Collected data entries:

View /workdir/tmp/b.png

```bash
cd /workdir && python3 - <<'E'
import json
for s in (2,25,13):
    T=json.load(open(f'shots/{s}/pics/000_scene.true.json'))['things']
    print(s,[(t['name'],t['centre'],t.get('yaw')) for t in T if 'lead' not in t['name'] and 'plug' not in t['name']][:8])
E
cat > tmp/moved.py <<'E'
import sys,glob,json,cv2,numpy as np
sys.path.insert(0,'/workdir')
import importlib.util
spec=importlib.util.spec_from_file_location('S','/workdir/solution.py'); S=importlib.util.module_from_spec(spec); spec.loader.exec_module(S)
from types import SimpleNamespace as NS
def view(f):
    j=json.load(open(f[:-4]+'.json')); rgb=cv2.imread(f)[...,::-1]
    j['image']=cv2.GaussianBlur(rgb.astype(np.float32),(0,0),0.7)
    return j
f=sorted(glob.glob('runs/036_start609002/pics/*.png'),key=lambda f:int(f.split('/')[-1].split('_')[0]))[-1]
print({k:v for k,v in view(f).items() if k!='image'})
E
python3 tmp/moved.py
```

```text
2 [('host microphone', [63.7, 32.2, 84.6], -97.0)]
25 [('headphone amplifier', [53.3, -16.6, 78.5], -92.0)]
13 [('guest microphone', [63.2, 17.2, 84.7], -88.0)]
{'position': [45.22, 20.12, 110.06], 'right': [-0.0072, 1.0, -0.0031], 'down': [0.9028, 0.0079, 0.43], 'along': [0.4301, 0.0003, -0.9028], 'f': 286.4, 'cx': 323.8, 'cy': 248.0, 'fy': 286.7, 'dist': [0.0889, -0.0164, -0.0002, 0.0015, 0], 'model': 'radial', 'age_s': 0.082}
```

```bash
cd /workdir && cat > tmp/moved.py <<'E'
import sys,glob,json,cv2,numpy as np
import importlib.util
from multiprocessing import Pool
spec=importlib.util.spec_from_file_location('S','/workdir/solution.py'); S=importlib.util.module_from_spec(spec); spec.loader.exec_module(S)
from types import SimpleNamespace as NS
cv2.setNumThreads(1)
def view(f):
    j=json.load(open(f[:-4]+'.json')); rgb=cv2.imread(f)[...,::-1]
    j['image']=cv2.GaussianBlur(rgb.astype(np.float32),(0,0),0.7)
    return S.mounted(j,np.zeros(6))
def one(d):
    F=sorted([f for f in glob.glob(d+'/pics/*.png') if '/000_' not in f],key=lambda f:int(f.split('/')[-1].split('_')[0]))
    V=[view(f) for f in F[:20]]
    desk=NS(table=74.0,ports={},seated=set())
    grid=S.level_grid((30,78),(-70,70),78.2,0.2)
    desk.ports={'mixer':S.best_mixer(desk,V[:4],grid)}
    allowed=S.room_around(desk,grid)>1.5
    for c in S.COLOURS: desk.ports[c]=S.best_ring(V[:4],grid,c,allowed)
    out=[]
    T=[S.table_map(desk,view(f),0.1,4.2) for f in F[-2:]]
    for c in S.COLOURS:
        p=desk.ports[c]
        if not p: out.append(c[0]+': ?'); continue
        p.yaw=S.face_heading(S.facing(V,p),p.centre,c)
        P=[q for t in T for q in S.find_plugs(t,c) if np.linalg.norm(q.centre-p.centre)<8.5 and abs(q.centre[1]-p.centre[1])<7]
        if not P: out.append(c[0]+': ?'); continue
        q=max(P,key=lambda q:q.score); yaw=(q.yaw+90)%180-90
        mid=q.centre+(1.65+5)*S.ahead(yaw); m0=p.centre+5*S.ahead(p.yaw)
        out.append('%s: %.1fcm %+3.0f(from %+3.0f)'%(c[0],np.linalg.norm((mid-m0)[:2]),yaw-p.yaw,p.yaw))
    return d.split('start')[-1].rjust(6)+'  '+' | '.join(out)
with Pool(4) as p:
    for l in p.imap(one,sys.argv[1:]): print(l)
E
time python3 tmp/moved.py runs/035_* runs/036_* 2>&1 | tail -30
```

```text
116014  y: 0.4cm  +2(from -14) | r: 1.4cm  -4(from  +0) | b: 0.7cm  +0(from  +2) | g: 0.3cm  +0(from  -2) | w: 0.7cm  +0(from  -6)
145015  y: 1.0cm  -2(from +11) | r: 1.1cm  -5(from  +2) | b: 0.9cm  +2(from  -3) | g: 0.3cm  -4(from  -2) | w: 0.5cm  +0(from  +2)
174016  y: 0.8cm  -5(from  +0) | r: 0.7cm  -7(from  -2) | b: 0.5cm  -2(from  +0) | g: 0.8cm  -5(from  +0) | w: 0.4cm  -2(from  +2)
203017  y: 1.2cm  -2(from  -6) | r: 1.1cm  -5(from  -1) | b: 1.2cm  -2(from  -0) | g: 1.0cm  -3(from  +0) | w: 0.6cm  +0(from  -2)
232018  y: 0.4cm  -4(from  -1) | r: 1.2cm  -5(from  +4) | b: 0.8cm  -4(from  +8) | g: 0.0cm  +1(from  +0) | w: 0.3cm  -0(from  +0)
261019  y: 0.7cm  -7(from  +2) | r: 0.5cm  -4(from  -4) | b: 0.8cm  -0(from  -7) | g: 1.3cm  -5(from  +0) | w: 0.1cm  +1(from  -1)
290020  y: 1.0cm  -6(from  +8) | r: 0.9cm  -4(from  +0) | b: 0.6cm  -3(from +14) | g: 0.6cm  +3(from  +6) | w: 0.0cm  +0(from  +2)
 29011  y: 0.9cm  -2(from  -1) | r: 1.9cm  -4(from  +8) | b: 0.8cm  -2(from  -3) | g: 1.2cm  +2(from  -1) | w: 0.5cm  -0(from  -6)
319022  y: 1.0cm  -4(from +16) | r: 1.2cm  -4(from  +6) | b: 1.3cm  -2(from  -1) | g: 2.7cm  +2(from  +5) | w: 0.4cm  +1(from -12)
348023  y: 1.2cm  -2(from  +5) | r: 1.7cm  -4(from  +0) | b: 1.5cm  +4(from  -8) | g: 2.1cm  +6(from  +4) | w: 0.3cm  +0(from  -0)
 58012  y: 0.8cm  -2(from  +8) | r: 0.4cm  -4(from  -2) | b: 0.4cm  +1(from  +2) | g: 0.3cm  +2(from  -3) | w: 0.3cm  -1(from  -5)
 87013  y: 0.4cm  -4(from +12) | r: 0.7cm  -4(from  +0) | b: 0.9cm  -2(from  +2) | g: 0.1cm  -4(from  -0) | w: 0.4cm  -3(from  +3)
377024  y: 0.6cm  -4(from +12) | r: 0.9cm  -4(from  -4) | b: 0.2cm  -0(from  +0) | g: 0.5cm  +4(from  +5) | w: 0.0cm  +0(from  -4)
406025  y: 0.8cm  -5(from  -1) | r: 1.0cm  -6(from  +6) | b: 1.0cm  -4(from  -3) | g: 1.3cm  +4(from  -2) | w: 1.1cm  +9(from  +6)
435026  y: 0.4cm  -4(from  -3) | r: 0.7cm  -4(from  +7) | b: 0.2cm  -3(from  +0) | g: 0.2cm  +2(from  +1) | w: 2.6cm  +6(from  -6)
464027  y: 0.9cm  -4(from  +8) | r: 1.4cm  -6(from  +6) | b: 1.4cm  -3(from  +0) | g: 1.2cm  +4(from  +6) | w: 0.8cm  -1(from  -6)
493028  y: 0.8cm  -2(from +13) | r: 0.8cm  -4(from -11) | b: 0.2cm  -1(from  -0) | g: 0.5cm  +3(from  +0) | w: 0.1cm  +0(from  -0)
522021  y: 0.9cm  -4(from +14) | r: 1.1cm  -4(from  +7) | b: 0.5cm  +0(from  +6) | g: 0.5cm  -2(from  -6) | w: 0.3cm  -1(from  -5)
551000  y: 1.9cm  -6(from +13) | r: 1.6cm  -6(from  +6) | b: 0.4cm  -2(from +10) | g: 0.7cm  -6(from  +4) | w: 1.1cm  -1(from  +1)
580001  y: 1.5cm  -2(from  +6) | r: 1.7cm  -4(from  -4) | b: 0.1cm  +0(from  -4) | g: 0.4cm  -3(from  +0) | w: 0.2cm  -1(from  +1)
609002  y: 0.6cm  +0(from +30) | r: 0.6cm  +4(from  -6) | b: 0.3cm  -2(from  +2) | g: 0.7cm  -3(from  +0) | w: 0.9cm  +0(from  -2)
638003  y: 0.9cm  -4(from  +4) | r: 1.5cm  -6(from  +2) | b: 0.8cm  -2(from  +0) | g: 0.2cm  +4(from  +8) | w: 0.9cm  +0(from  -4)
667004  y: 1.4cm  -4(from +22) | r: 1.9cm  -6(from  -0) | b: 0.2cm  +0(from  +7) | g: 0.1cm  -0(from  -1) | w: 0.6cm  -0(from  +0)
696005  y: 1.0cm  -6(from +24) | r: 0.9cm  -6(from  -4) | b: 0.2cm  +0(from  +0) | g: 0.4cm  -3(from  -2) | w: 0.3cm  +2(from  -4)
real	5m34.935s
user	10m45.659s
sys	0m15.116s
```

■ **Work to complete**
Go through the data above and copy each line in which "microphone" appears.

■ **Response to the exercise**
2 [('host microphone', [63.7, 32.2, 84.6], -97.0)]
13 [('guest microphone', [63.2, 17.2, 84.7], -88.0)]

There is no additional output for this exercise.